21. Payment: Buyer will specify which of the following methods Seller must use in submitting this invoice: a) U.S. Postal Mail, b) e-mail c) SAP Ariba Supplier Portal, or d) electronic data interface (EDI). Failure to submit invoices via the specified invoicing method will result in delayed payment or refusal to pay for any and all goods and services on this order. Buyer shall pay undisputed amounts owed to Seller for Products within 60 days of the Buyer’s receipt of a correct invoice. Seller acknowledges and agrees that any invoice not received by Buyer within ninety (90) days after Products have been performed or delivered shall be time barred and shall not be paid unless there has been advance written consent by Buyer with respect to such delay. Buyer may deduct any amount owed by Seller to Buyer as a setoff against any amount due to Seller.

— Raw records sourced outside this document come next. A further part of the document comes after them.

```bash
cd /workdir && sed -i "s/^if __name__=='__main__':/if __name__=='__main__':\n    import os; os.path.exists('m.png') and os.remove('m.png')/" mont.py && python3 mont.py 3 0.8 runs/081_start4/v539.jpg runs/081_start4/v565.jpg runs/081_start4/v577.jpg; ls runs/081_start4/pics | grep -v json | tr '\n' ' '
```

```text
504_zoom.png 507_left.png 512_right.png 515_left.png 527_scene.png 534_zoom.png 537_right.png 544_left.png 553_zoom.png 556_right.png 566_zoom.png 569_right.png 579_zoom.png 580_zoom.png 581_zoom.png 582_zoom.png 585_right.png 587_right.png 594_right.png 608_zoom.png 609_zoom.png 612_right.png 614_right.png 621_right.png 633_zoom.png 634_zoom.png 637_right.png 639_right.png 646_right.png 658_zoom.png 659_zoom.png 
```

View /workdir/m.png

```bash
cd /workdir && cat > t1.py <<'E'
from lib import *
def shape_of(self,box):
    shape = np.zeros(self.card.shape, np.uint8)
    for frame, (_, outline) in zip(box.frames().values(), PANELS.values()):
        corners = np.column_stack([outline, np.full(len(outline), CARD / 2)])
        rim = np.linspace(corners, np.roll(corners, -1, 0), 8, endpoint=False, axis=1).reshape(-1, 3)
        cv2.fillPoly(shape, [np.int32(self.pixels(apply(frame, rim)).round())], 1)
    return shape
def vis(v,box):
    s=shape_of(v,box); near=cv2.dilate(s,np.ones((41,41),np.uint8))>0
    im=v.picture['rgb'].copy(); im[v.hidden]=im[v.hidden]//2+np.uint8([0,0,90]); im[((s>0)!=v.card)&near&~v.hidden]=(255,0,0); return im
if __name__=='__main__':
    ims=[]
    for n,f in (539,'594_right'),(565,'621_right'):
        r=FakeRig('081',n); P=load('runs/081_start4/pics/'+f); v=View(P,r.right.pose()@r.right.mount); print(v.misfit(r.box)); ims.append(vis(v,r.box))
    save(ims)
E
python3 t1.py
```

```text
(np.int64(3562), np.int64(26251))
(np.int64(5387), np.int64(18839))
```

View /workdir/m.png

22. Severability: If any provision of this order is invalid, illegal, or unenforceable in any jurisdiction, for any reason, the invalidity, illegality, or unenforceability of that provision will not affect any other provision in this order, but the invalid, illegal, or unenforceable provision will be substituted with a valid provision that most closely approximates the intent and the economic effect of the original provision and that would be enforceable to the maximum extent permitted in the jurisdiction.